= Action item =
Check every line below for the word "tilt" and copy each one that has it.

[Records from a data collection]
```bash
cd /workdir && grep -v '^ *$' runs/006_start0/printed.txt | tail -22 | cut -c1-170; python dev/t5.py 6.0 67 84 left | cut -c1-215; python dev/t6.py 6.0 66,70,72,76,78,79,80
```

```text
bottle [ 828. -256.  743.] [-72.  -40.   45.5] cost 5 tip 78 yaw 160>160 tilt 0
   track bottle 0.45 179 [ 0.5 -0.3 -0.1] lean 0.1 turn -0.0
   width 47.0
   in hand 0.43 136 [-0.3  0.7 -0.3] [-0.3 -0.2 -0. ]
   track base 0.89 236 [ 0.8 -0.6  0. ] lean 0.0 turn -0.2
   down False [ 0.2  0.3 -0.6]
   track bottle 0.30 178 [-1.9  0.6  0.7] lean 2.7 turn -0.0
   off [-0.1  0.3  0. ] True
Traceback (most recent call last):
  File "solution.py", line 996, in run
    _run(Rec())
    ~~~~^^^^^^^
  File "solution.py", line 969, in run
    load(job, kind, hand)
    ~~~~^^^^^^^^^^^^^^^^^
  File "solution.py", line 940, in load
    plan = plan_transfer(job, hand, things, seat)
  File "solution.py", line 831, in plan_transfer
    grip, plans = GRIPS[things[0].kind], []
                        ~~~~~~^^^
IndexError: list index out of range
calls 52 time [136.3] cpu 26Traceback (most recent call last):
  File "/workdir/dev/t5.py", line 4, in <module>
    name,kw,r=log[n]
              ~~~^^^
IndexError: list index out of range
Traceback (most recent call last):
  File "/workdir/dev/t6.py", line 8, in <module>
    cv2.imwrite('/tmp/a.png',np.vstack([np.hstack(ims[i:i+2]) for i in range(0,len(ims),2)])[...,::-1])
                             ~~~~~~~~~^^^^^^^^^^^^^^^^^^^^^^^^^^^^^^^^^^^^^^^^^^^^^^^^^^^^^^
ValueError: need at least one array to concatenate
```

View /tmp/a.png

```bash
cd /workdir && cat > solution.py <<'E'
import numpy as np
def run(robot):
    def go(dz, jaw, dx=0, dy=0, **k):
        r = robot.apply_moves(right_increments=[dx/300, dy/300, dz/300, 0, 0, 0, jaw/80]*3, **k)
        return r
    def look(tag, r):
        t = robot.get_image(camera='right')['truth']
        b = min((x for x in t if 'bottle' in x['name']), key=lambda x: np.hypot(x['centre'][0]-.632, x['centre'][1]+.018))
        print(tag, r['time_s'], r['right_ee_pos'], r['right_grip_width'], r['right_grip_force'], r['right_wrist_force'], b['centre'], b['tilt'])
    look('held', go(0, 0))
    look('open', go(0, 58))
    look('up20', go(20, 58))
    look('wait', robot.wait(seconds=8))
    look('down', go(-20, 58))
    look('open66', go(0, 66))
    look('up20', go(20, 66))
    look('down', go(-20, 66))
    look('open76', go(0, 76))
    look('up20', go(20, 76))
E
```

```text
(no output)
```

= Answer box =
bottle [ 828. -256.  743.] [-72.  -40.   45.5] cost 5 tip 78 yaw 160>160 tilt 0
        print(tag, r['time_s'], r['right_ee_pos'], r['right_grip_width'], r['right_grip_force'], r['right_wrist_force'], b['centre'], b['tilt'])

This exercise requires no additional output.